Los datos publicados el viernes mostraron que las ventas de viviendas nuevas aumentaron en agosto un 1.5%, frente a las expectativas de una modesta caída. Según los analistas de Wells Fargo, las ventas se han enfriado en comparación con el ritmo febril observado a fines de 2020 y principios de 2021, pero argumentan que a pesar de cierta moderación reciente, el ritmo general de ventas sigue siendo muy fuerte en relación con antes de la pandemia.

Declaraciones destacadas

“Las ventas de viviendas nuevas aumentaron un 1,5% a un ritmo de 740.000 unidades durante agosto. El modesto repunte de las ventas sigue mostrando que la demanda subyacente de viviendas sigue siendo fuerte. El ligero retroceso en las ventas experimentado esta primavera y principios del verano probablemente tuvo más que ver con los constructores que luchan por construir suficientes casas para mostrar a los posibles compradores. Es un desafío vender una casa cuando no puede decirle al comprador cuándo estará terminada “.

“Los precios de la madera han bajado de los niveles exorbitantes observados esta primavera. Sin embargo, otros materiales de construcción clave siguen siendo escasos, lo que retrasa los nuevos comienzos y evita que los proyectos concluyan.
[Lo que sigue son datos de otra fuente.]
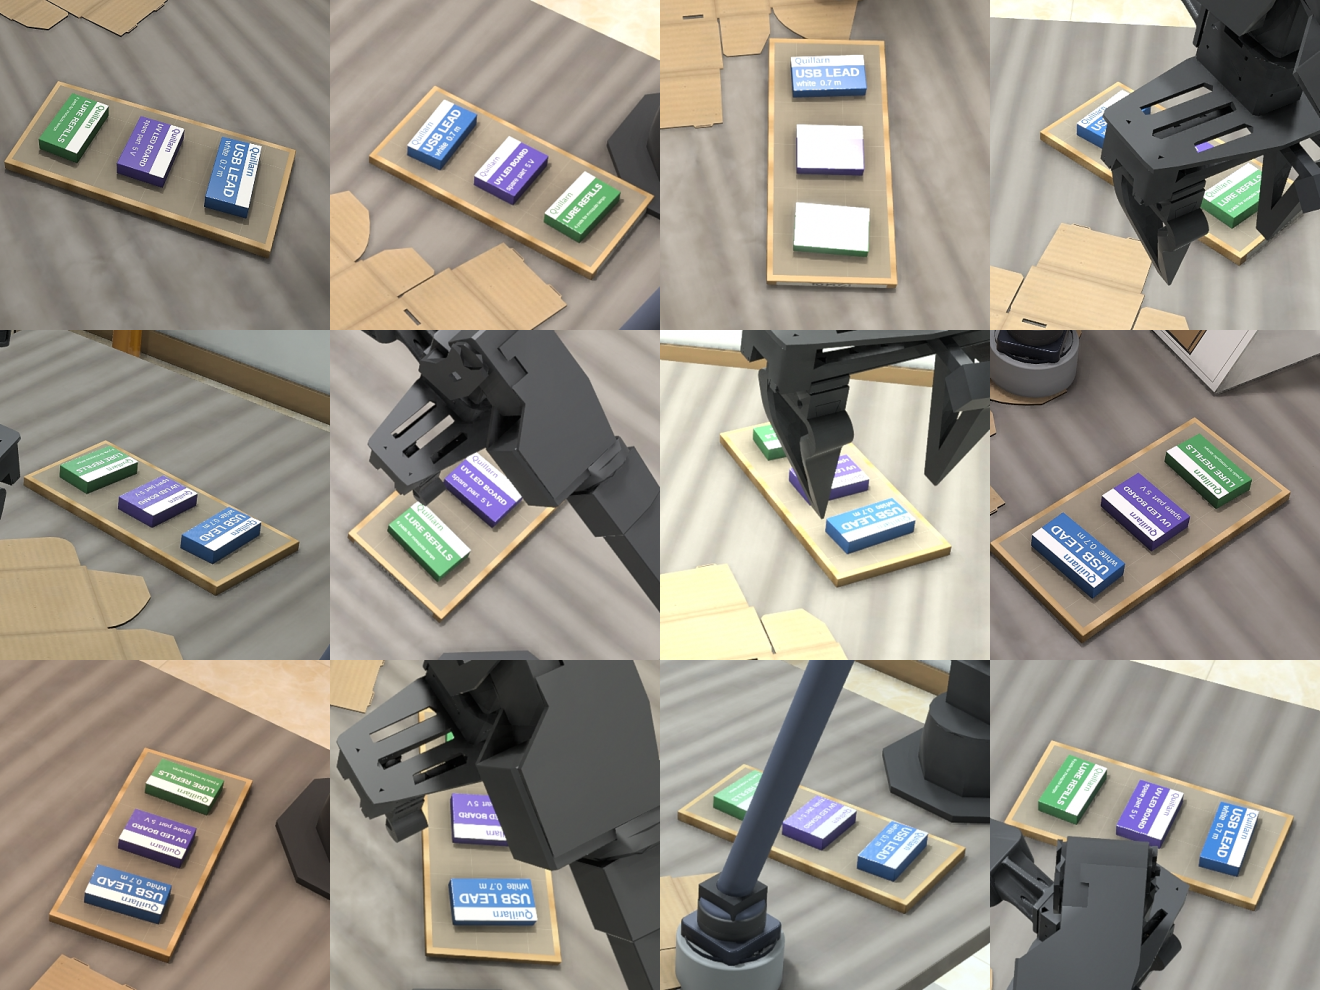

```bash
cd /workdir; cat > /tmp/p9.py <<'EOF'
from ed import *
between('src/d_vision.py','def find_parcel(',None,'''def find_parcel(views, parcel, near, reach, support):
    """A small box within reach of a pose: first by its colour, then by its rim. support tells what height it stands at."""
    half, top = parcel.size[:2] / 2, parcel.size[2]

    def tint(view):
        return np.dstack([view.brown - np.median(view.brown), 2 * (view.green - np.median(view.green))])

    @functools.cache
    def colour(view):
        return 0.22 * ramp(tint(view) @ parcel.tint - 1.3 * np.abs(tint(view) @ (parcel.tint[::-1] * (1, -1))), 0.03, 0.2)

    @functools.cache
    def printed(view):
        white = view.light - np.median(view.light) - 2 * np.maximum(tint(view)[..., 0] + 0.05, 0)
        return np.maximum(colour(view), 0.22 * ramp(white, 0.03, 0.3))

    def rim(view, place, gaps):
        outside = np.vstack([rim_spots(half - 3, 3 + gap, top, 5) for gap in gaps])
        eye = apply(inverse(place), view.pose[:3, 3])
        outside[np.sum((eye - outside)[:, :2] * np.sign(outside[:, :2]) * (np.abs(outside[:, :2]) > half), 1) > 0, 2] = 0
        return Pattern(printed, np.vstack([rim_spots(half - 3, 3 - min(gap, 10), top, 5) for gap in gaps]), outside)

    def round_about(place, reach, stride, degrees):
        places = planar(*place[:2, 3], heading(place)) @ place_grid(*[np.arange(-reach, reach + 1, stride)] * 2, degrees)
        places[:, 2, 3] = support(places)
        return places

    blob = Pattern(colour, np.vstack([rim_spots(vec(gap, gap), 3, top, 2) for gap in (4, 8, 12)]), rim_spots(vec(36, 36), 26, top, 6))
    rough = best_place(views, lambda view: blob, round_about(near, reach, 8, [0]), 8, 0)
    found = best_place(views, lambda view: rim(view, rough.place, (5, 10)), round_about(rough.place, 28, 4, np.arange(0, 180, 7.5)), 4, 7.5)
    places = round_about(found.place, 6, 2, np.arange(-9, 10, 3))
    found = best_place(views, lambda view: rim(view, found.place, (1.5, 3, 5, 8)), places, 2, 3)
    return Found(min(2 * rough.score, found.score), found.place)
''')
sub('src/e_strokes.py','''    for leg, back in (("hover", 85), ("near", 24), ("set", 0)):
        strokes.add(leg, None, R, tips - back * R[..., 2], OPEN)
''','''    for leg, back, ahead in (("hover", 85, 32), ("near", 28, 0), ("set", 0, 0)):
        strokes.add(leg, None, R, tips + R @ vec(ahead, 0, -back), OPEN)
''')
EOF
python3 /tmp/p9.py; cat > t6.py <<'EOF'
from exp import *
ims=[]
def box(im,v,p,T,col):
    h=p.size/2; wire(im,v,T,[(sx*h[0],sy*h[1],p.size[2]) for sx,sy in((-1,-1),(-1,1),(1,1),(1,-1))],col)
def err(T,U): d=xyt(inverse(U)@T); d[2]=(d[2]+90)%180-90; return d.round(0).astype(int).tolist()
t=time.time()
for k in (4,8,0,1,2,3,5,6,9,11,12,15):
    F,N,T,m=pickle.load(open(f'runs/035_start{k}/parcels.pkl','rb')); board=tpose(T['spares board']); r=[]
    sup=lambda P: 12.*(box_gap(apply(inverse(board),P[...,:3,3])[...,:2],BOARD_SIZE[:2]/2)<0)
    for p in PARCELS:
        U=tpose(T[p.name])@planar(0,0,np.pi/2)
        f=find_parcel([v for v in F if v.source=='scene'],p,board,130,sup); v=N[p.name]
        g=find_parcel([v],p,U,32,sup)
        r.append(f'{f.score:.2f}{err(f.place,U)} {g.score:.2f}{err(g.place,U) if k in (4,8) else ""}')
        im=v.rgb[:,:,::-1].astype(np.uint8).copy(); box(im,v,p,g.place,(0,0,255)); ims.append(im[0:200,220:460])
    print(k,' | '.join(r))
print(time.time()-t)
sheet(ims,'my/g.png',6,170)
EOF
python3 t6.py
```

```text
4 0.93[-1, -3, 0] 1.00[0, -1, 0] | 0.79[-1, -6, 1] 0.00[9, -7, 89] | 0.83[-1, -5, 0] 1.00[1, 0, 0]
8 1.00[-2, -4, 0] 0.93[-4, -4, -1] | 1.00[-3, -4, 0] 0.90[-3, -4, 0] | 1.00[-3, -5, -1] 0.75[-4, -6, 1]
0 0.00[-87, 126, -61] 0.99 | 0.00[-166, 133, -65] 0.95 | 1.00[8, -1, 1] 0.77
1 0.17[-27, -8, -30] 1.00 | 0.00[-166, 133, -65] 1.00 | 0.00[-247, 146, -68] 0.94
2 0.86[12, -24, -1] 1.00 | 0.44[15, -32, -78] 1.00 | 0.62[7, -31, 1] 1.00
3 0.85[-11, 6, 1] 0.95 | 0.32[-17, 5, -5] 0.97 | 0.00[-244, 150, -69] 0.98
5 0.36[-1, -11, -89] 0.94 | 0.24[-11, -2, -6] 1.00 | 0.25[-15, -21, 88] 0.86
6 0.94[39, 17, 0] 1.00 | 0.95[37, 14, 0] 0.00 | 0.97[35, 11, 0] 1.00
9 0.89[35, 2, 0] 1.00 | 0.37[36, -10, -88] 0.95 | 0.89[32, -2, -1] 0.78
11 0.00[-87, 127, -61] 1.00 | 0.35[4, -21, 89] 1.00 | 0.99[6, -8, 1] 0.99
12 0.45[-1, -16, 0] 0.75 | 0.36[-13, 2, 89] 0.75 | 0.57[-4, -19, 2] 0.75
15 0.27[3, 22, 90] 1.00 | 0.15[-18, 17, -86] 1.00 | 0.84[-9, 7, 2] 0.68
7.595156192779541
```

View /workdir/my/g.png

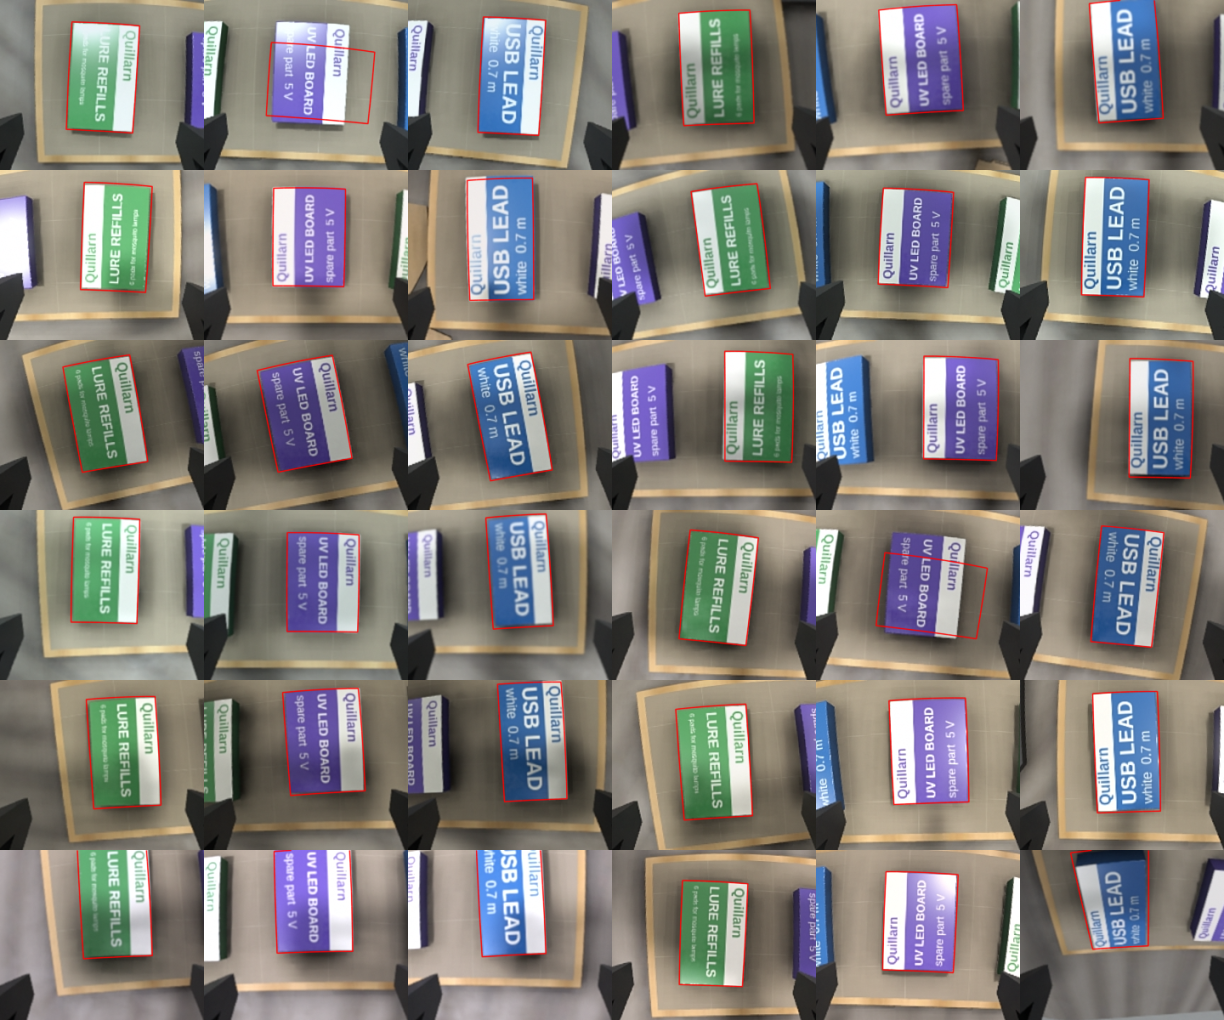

Un repunte en el ya elevado índice del mercado de la vivienda (HMI) NAHB/Wells Fargo para el mes de septiembre, que se publicó por separado esta semana, proporciona evidencia adicional de que los constructores siguen siendo abrumadoramente optimistas, incluso con vientos en contra del lado de la oferta “.

“El ritmo de 740.000 unidades registrado durante el mes es el más rápido desde abril. Las ventas se han enfriado en comparación con el ritmo febril observado a fines de 2020 y principios de 2021. A pesar de cierta moderación reciente, el ritmo general de ventas sigue siendo muy fuerte en relación con antes de la pandemia. Por contexto, se vendieron 683.000 viviendas nuevas en 2019”.